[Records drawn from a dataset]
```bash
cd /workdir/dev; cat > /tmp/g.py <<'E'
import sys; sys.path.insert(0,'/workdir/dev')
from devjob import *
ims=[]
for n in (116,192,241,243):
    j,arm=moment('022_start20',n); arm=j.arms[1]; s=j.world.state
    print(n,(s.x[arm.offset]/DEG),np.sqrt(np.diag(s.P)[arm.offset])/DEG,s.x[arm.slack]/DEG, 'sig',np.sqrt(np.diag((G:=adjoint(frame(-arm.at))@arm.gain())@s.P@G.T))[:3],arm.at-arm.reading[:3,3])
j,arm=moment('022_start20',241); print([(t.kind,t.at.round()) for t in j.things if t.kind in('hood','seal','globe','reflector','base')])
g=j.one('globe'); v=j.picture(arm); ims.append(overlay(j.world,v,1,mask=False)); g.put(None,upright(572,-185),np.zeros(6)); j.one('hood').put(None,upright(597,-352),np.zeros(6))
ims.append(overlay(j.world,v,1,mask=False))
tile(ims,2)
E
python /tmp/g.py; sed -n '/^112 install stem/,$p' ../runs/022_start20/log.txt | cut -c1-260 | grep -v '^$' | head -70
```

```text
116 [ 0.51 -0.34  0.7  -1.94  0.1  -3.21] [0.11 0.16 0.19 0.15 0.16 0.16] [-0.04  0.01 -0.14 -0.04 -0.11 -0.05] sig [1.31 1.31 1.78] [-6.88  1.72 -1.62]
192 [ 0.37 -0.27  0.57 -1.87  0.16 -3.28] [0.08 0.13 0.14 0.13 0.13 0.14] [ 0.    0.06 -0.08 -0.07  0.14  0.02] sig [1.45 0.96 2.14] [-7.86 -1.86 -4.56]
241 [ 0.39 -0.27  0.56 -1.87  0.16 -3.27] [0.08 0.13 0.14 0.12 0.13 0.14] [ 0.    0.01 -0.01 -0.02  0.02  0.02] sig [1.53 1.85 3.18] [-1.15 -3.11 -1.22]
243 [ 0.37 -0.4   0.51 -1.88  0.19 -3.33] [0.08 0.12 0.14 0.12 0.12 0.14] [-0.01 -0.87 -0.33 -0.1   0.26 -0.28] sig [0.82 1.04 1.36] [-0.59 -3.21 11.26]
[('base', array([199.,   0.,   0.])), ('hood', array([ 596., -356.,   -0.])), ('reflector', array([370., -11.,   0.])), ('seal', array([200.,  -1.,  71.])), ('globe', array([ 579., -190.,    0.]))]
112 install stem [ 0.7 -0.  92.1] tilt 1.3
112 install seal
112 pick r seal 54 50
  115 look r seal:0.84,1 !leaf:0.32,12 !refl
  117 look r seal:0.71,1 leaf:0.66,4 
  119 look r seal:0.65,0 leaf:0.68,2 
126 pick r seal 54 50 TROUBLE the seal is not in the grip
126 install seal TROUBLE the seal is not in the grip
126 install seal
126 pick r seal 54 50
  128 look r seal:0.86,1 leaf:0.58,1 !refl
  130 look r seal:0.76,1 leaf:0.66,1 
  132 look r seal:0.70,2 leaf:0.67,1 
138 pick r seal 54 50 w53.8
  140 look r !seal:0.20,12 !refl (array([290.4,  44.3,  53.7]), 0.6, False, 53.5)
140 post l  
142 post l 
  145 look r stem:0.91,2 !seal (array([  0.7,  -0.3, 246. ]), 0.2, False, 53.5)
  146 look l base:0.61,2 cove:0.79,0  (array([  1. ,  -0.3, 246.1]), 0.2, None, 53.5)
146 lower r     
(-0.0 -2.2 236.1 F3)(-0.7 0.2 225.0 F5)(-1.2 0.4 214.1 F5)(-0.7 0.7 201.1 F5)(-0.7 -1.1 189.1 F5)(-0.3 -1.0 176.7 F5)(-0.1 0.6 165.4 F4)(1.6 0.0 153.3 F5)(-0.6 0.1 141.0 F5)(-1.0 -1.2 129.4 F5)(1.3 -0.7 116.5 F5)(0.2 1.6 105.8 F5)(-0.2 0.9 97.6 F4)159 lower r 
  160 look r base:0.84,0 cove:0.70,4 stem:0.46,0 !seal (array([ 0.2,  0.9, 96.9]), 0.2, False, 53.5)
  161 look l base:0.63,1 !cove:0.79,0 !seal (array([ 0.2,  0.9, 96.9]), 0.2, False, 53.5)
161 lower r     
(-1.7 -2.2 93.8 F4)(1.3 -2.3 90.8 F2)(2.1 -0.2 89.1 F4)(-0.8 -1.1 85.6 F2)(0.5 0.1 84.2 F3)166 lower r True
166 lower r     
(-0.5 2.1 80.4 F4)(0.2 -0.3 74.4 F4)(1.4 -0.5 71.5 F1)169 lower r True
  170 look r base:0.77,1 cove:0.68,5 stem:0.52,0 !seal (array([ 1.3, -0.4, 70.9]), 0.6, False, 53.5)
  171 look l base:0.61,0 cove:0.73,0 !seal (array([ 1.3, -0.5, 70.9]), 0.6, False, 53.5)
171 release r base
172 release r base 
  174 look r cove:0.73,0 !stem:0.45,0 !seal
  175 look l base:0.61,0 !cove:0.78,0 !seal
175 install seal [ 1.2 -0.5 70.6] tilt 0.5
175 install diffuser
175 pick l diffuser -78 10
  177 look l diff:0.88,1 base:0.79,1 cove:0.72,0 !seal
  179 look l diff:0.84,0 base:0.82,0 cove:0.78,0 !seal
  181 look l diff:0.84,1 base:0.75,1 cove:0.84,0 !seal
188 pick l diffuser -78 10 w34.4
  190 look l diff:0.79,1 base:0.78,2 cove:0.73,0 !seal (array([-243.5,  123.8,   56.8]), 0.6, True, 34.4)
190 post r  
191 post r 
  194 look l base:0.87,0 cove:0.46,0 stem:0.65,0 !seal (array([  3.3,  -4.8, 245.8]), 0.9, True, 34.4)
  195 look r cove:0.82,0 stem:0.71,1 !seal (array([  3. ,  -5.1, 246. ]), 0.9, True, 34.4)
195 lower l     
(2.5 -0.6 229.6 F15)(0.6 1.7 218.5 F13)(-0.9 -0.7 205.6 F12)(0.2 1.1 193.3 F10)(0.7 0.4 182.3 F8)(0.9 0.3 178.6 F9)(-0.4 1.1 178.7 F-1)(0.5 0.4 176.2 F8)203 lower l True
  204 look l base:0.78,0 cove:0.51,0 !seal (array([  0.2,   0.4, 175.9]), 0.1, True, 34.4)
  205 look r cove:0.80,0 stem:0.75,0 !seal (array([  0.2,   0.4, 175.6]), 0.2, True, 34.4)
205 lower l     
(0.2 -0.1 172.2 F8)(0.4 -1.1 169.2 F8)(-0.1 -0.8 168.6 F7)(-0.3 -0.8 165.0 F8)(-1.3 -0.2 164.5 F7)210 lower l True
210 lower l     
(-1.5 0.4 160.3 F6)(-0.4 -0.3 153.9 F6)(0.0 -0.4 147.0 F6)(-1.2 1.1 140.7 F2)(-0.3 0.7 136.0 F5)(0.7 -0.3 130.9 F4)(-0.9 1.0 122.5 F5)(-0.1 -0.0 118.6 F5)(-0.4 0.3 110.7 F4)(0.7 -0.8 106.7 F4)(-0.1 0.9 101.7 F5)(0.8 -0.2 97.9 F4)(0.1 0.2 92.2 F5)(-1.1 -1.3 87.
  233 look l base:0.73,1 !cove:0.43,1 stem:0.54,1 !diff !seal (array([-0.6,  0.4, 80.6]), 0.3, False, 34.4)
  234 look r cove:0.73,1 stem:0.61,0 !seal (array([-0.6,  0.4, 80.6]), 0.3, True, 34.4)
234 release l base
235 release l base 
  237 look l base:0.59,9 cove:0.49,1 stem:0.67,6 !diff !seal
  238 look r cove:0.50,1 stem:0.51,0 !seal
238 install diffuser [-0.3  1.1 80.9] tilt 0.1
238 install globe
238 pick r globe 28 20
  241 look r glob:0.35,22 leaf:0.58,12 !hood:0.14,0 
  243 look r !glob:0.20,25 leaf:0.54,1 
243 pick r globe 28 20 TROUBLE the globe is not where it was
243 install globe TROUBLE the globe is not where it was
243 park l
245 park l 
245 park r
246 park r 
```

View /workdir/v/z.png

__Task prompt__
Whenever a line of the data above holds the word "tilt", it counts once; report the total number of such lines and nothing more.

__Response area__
3